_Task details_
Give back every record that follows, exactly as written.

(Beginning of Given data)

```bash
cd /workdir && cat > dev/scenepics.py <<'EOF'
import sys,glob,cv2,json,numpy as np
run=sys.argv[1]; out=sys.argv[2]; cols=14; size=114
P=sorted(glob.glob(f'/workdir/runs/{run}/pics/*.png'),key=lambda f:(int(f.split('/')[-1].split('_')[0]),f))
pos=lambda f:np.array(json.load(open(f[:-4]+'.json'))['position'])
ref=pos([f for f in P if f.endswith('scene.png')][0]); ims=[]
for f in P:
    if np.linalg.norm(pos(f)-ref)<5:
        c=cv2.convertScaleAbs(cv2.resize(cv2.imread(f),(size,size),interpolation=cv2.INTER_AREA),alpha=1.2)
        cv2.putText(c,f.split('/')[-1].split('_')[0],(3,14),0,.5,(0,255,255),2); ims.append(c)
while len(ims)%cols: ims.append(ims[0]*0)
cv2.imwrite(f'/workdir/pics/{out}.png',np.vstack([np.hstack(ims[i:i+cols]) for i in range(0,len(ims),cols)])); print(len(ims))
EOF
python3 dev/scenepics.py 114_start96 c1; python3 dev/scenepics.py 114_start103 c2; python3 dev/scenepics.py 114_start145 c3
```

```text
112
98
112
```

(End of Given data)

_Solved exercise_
```bash
cd /workdir && cat > dev/scenepics.py <<'EOF'
import sys,glob,cv2,json,numpy as np
run=sys.argv[1]; out=sys.argv[2]; cols=14; size=114
P=sorted(glob.glob(f'/workdir/runs/{run}/pics/*.png'),key=lambda f:(int(f.split('/')[-1].split('_')[0]),f))
pos=lambda f:np.array(json.load(open(f[:-4]+'.json'))['position'])
ref=pos([f for f in P if f.endswith('scene.png')][0]); ims=[]
for f in P:
    if np.linalg.norm(pos(f)-ref)<5:
        c=cv2.convertScaleAbs(cv2.resize(cv2.imread(f),(size,size),interpolation=cv2.INTER_AREA),alpha=1.2)
        cv2.putText(c,f.split('/')[-1].split('_')[0],(3,14),0,.5,(0,255,255),2); ims.append(c)
while len(ims)%cols: ims.append(ims[0]*0)
cv2.imwrite(f'/workdir/pics/{out}.png',np.vstack([np.hstack(ims[i:i+cols]) for i in range(0,len(ims),cols)])); print(len(ims))
EOF
python3 dev/scenepics.py 114_start96 c1; python3 dev/scenepics.py 114_start103 c2; python3 dev/scenepics.py 114_start145 c3
```

```text
112
98
112
```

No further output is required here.